THE HIDDEN HISTORY OF WOMEN IN SCIENCE

A solid combination of a feminist critique and a fascinating discussion of the progression of 20th- and 21st-century science.

How women have shaped science and vice versa.

Since the early 1900s, Marie Curie (1867–1934), a two-time winner of the Nobel Prize, has been an inspiration for women who aspire to become scientists. Des Jardins (History/Baruch Coll.; Women and the Historical Enterprise in America: Gender, Race, and the Politics of Memory, 1880–1945, 2002) deconstructs the myth of a woman who was apparently “achieving it all: marriage, family, and career,” and setting the standard: “To succeed in men’s fields, women couldn’t be themselves; they had to perform better than men.” The author examines the lives of Maria Goeppert Mayer (1906–1972), winner of the Nobel for discovering the shell structure of the nucleus, and Rosalind Franklin (1920–1958), whose seminal work on the structure of DNA anticipated Crick and Watson’s “discovery” of the double helix but was largely overlooked.

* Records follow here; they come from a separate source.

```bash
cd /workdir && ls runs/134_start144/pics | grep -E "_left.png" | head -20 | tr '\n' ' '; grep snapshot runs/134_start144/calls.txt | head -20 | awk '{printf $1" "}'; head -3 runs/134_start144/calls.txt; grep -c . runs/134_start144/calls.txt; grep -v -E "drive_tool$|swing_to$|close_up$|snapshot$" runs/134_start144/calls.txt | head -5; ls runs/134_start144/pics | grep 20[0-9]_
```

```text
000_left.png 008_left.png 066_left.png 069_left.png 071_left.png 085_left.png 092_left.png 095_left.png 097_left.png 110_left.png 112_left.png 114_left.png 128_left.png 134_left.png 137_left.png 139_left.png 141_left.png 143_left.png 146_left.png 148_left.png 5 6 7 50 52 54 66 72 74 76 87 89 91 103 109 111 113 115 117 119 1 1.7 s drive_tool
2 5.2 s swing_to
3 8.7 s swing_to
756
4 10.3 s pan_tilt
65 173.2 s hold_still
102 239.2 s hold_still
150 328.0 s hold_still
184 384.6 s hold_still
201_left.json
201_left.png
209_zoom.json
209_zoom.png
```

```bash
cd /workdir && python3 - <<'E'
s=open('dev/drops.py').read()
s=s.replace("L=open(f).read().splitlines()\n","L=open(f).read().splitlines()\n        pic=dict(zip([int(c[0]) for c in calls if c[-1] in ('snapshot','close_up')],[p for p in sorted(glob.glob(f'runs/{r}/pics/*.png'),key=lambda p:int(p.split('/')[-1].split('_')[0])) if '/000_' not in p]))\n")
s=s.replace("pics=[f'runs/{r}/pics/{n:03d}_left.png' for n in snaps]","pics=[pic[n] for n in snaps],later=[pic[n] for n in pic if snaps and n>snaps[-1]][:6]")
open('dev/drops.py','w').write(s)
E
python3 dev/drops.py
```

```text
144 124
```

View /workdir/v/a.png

While opportunities for women holding doctorates in science increased during World War II, in its aftermath “the ratios of women to men [employed] in math and physical sciences plummeted to one in twenty-five.” Married women who successfully forged careers were expected to make a superhuman effort, while accepting their subordinate role to men, both in the home and in the lab. Rosalyn Sussman Yalow—the winner of the 1977 Nobel in Physiology or Medicine who was dubbed “a Madam Curie from the Bronx” for her groundbreaking work on radioactive tracers—appeared to subordinate herself to physician Sol Berson, her partner until his death in 1972. She deliberately scripted her behavior to accord to the accepted portrait of Marie Curie as the “doer” and her husband Pierre as the “thinker.” In her Nobel speech, Yalow spoke about how sexism in science was an obstacle for women to rise above, but she failed to challenge the basic presumptions of sexist science. Des Jardins juxtaposes Yalow’s failure with the crucial role played by such luminaries as environmentalist Rachel Carson, primatologist Jane Goodall and biologist Barbara McClintock.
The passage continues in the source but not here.